Will O’Mahony is the founder of acclaimed indie theatre company The Skeletal System, winner of the PAWA Best Script award (among others) and the writer of Tonsils + Tweezers. The debut production of T+T was in January 2016, and it’s current run under JackRabbit Theatre Company at the KXT is the first time Will has been performed in Sydney.

It’s also the first time he has had his work done by another company, and not been a part of the staging of it. “This is the first time I’ve handed over my play to someone else” Says Will. “It’s really been “Here’s the script, knock yourself out.” I think the creative team have been in contact once for clarification. So no news is good news, I guess.”
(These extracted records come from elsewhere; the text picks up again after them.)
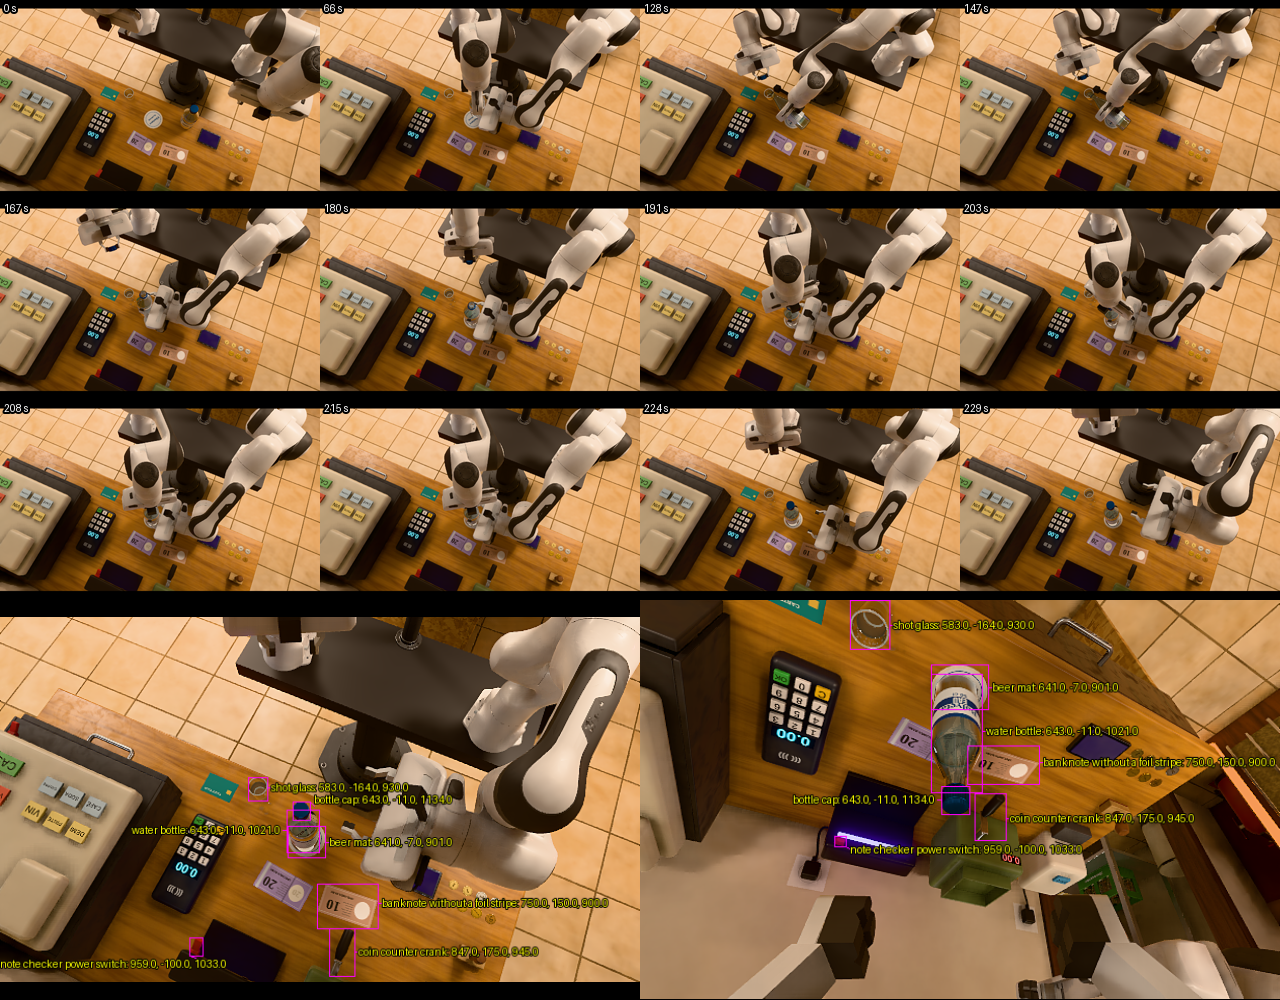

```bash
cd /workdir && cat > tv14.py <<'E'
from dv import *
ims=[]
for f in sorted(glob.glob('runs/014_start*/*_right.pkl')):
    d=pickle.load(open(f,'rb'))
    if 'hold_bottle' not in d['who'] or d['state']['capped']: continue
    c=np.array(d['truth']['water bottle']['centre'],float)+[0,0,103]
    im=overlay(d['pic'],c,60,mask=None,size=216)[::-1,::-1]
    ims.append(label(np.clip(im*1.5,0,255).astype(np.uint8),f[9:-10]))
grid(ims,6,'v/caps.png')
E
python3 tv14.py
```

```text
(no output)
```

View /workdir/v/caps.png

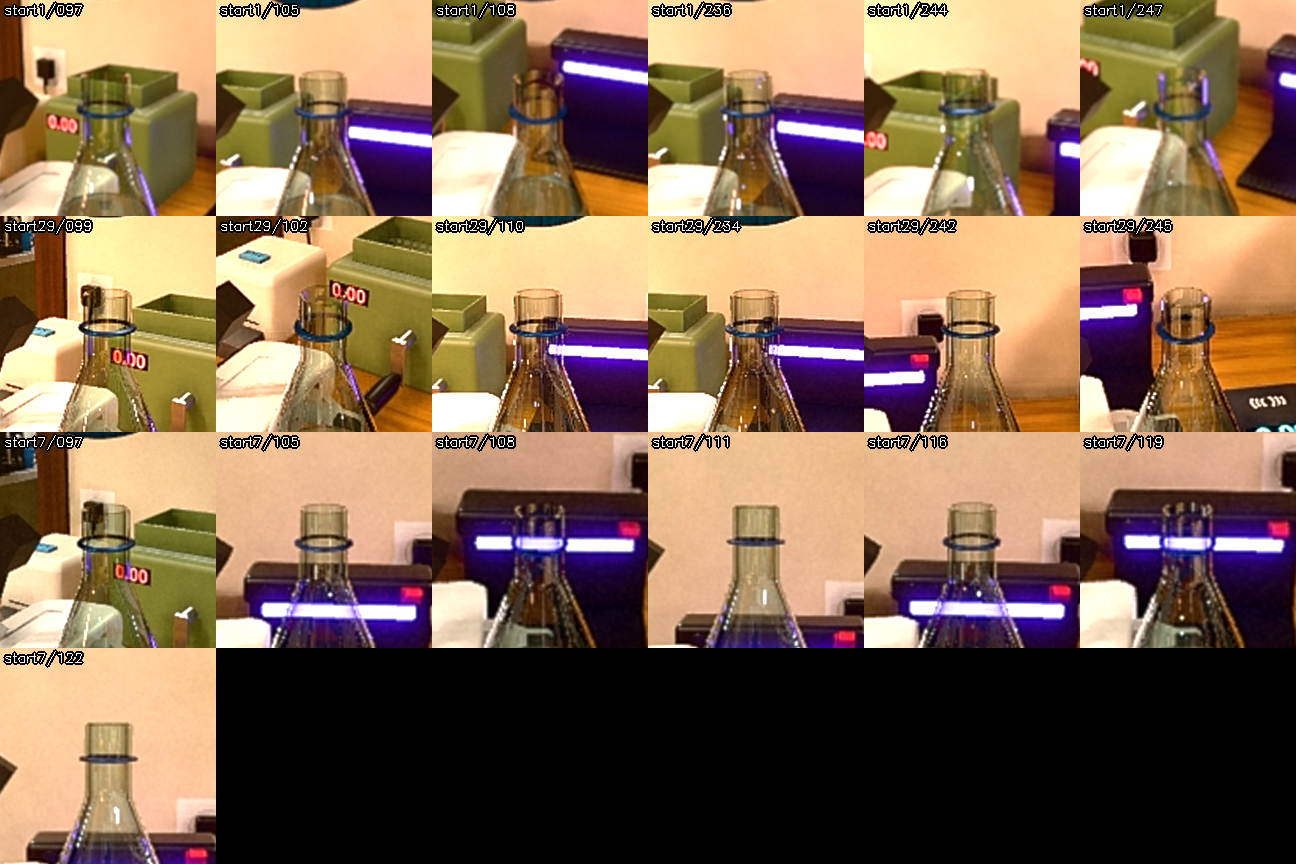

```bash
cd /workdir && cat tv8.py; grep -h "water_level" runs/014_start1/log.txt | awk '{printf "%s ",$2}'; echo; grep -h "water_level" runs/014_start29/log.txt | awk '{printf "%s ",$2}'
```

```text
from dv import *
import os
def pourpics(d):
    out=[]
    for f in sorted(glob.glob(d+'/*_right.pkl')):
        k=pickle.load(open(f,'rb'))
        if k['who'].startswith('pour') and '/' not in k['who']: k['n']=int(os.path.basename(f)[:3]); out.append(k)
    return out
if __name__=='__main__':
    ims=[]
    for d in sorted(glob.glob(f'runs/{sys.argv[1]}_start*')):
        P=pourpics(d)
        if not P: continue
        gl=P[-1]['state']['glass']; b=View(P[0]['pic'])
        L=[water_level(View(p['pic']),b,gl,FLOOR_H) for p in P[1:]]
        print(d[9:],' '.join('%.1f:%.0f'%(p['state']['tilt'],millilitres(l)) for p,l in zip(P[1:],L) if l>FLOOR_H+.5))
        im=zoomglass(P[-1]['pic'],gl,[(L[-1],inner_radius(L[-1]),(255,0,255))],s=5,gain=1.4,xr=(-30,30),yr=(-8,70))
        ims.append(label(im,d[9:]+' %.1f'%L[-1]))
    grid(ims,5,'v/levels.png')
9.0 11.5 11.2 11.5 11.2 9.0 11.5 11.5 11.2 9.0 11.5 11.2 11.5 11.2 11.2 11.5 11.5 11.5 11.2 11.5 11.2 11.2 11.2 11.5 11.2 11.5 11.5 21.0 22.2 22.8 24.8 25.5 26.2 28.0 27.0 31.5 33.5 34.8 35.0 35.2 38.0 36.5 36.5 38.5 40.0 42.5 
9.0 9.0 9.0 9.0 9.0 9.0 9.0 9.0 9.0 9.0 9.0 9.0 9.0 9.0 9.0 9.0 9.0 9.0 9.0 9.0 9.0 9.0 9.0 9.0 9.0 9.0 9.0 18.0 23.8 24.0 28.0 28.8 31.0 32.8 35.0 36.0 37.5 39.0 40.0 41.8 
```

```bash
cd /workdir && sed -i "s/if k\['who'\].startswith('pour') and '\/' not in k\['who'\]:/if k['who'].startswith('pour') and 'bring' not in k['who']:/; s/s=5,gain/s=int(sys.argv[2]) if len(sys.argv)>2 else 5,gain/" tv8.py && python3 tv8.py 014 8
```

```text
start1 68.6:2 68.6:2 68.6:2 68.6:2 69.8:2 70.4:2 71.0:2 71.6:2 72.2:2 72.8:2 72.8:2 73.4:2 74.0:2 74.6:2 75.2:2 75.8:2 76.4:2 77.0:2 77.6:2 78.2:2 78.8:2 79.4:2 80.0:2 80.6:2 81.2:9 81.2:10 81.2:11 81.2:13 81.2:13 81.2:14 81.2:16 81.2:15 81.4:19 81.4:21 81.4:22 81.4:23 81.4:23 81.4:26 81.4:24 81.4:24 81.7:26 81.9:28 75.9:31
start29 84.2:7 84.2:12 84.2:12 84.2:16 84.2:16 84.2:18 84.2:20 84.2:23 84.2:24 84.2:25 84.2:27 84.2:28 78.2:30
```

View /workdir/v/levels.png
This clarity of script for Will comes out of a very organic writing process. When asked about how he constructs his plays, he responds: “I’ve been told there are two types of writers: gardeners and architects, and I’m definitely a gardener. I guess that means I write from a place of intuition and play and I don’t really know where it’s going or what it means until its finished. Once I’ve finished a draft I’ll have a better idea of what it was my unconscious was trying to unpack. My process changes slightly every time but Tonsils + Tweezers was definitely a script that evolved.”

This natural evolving of the script as it’s being written is also held together by having a clear and powerful starting point. “I usually start with a “What if” question and they are usually simple. What if you fell in love with the person who publicly shamed you?; What if a shark negotiated with its victim?; What if you wanted to go to Mars and never come back?” And the core of this play in particular? “It’s a play about friendship. What it means to find a friend, have a friend, own a friend and lose a friend. The characters find themselves in a world addicted to ‘friendly’ – which might be further from true friendship than we like to think.”

There is a similarly human approach in his attitude to the process of making theatre itself. “Creating new work requires incredible energy and patience” he observes, “Energy to bring a draft into the world and patience to refine that raw material over a number of years. That’s been my experience. All new writing puts makers and audiences in a position of great vulnerability.”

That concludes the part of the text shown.